I’m in the middle of running a test to water-cool my 90mm Sturmey Archer drum brakes.

A few people in the German recumbent forum use water-cooled drum brakes in their velomobiles, so it wasn’t my idea. Velomobilize in Austria already offers water cooled drum brakes for velomobiles.

Since I live in a fairly flat area, I’m not so much interested in actually cooling the brakes, but to clean-out the dust from the brake pads before it sticks to the pads and glaces over. That’s normally the point when the brake performance deteriorates.

test set-up with 60ml syringe

As you can see, the test set-up is pretty crude. The water goes from the syringe, through the silicon tubing, to both drum brakes. Despite its Jerry-rigged appearance, it works rather well.

A little squirt of about 20 ml of water is enough to wash-out the attrition from the brake pads and to restore brake performance. Maybe a second squirt is needed (while applying the brakes) and the brakes immediately work like new again.

At first, I was a little concerned that the dirty water coming out of the drum brakes will spray around and freckle in my face, but even going downhill at 50 or 60 km/h it doesn’t.

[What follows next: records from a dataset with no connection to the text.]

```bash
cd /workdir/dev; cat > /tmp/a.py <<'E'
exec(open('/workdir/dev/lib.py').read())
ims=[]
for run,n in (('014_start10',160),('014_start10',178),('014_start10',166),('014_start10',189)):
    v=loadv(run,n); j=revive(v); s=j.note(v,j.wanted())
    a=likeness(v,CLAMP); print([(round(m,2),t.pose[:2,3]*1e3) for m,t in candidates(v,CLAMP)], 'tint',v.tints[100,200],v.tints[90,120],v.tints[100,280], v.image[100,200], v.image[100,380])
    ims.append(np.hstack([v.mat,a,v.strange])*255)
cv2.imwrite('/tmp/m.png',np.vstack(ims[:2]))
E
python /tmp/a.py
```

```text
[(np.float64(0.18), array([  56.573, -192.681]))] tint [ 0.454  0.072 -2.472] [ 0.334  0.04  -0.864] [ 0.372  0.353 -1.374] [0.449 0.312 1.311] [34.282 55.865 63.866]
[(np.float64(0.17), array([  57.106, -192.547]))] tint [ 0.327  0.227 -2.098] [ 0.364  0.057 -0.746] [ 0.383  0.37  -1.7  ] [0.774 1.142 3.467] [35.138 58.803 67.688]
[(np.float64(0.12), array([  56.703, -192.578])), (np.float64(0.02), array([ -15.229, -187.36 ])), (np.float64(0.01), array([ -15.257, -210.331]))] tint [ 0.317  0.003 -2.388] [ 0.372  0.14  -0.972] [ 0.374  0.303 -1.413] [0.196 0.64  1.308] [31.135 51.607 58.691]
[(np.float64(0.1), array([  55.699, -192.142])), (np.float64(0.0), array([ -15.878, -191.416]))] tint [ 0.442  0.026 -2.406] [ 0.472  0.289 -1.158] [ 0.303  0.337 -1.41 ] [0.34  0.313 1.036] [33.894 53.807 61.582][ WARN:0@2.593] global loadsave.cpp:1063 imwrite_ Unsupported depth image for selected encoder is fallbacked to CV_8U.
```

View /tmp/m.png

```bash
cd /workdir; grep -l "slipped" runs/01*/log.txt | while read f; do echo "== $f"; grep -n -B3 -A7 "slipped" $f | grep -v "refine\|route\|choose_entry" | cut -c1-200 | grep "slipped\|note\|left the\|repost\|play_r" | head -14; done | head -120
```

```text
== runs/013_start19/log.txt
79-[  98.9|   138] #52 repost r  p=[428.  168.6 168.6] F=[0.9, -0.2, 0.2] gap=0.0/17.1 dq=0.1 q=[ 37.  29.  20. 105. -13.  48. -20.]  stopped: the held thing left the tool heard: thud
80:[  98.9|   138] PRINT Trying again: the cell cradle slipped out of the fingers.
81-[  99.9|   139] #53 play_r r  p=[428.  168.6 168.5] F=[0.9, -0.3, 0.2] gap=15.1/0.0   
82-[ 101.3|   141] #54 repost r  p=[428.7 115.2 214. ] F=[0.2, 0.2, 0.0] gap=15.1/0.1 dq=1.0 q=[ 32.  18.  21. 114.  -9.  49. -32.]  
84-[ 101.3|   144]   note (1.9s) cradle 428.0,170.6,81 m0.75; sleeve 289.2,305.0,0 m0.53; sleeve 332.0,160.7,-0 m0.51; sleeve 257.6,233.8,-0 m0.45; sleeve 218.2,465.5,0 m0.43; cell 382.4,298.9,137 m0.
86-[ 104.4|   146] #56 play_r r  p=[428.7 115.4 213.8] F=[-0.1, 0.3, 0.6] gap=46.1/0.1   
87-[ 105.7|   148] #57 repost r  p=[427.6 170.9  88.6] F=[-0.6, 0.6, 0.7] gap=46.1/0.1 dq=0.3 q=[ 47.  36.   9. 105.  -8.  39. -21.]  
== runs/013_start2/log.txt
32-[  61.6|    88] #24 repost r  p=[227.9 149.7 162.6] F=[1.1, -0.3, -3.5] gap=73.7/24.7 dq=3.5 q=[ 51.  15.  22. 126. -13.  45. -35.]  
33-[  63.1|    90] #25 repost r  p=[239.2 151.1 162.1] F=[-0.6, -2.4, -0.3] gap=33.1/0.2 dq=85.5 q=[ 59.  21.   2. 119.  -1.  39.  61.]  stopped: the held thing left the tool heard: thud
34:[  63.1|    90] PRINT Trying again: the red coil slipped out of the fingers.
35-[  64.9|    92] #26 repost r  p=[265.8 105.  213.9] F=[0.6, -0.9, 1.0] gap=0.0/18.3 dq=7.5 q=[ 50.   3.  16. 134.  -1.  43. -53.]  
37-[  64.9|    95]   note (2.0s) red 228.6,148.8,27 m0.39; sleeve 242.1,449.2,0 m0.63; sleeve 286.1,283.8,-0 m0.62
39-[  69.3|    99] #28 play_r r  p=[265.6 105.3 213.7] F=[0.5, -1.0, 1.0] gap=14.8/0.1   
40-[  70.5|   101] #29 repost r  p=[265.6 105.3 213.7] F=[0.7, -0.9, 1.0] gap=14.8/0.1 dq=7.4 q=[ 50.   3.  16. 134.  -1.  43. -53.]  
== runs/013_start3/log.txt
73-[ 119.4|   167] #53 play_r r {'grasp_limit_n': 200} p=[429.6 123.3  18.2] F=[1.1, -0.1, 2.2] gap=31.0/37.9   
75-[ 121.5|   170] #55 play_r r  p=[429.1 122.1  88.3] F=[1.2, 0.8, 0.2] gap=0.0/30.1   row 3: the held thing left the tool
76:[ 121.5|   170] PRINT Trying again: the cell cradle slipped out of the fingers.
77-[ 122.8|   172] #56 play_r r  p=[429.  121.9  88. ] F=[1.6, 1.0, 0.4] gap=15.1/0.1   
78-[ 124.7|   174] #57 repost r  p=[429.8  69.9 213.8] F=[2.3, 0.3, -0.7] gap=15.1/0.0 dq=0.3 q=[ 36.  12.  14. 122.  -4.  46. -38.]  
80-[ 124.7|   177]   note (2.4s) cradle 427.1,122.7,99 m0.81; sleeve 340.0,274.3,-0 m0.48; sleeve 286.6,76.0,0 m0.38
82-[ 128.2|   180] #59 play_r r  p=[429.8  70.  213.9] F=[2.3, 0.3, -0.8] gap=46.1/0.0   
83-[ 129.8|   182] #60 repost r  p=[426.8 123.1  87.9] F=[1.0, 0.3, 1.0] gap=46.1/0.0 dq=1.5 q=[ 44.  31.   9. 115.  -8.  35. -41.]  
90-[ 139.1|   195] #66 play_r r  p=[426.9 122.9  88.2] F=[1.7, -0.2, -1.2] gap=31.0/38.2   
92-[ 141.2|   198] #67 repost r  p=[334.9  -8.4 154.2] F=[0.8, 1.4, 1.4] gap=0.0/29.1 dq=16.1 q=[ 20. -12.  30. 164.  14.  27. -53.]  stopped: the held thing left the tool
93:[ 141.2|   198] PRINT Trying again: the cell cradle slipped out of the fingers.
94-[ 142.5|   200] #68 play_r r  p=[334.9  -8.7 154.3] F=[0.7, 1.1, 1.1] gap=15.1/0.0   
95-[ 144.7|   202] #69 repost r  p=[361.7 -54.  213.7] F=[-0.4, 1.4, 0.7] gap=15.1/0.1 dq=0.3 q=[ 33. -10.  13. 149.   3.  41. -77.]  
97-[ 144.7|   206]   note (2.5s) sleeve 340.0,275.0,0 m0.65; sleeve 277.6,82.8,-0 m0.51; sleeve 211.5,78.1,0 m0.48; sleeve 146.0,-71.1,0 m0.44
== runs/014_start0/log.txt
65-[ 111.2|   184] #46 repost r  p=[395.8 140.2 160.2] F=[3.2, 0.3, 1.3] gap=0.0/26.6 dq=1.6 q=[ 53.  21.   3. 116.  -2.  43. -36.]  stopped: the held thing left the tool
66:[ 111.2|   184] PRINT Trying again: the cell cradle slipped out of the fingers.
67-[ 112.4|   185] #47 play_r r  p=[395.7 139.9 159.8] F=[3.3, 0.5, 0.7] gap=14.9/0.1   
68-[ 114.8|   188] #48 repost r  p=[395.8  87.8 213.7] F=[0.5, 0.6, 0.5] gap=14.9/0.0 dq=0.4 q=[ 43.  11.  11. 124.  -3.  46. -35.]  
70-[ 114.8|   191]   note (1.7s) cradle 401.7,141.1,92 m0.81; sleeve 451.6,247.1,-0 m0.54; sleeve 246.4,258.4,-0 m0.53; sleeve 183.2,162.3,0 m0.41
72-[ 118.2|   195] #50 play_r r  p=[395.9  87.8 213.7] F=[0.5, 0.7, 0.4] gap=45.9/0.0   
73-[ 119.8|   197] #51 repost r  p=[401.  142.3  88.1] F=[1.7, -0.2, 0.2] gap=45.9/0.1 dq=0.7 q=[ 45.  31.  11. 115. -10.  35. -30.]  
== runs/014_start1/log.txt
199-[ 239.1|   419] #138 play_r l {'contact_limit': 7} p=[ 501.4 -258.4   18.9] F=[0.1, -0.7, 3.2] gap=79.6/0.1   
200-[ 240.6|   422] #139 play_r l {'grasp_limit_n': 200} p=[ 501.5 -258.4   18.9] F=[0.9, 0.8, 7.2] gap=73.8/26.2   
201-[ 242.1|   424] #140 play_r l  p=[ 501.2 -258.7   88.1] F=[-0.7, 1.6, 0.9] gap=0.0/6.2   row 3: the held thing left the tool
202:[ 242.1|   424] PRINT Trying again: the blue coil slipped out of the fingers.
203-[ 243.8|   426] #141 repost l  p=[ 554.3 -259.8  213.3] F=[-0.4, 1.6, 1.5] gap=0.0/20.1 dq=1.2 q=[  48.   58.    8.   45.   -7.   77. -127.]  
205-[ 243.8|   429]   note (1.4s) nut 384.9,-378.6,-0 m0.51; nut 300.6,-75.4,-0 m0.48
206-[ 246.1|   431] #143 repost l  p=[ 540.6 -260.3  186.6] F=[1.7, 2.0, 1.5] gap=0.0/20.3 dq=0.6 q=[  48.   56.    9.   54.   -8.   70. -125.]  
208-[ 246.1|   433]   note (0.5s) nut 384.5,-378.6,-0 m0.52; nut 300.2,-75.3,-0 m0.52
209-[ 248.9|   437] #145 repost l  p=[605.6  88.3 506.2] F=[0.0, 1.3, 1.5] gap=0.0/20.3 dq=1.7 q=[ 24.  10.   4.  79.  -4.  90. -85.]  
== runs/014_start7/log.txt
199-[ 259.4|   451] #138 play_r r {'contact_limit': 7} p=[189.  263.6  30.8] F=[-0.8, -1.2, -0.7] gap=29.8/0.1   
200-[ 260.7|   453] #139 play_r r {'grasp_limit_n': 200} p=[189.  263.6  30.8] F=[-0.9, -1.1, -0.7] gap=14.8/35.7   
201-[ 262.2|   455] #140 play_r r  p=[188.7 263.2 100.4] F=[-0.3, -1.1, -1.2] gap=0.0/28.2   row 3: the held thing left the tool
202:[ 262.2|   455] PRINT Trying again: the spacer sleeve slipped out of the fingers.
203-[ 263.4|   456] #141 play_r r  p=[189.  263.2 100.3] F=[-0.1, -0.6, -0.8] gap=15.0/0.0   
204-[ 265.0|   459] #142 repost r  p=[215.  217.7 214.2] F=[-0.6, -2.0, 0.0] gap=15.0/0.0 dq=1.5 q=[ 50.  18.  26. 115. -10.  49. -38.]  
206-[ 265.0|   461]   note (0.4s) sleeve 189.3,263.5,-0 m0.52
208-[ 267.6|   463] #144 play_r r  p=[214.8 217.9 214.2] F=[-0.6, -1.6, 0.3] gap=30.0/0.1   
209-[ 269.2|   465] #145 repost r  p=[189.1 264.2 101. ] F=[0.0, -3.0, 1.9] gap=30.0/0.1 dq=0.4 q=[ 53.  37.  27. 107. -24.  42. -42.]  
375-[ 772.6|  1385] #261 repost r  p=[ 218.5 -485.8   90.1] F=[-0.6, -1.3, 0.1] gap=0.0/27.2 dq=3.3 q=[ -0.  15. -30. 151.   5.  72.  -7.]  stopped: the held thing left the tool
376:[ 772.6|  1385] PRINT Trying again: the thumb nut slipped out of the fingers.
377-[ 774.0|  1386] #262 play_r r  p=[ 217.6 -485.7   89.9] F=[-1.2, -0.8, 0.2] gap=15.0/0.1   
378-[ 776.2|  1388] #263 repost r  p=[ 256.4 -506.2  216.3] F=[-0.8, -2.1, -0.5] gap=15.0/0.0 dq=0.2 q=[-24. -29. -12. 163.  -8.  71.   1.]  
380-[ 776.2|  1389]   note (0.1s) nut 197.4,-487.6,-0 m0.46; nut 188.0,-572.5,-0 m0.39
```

Next, I have to find a small tank and do a proper install. I’m planning to use a fuel tank for RC planes and a clyster ball as an air pump. You press the clyster ball, the pressured air goes into the sealed water tank and pumps the water trough the tubing into the drum brakes. Easy peasy.

Update 2018-08-16
After testing the water-cooling with the syringe for a week, I did install the RC-fuel tank and the clyster ball ‘air pump’ yesterday. The clyster ball is zip-tied under right hand side of the seat, the tank is on the left. I just have to grab under the seat and pump 1-2 times. Works even better than imagined. Photos follow tomorrow (I hope).

Update 2018-08-19
Some images:
clyster ball air pump

the water tank (RC plane fuel tank)

As you can see by the dirt on the hub, there is quite some crud washed out of the drum brake hub by the water.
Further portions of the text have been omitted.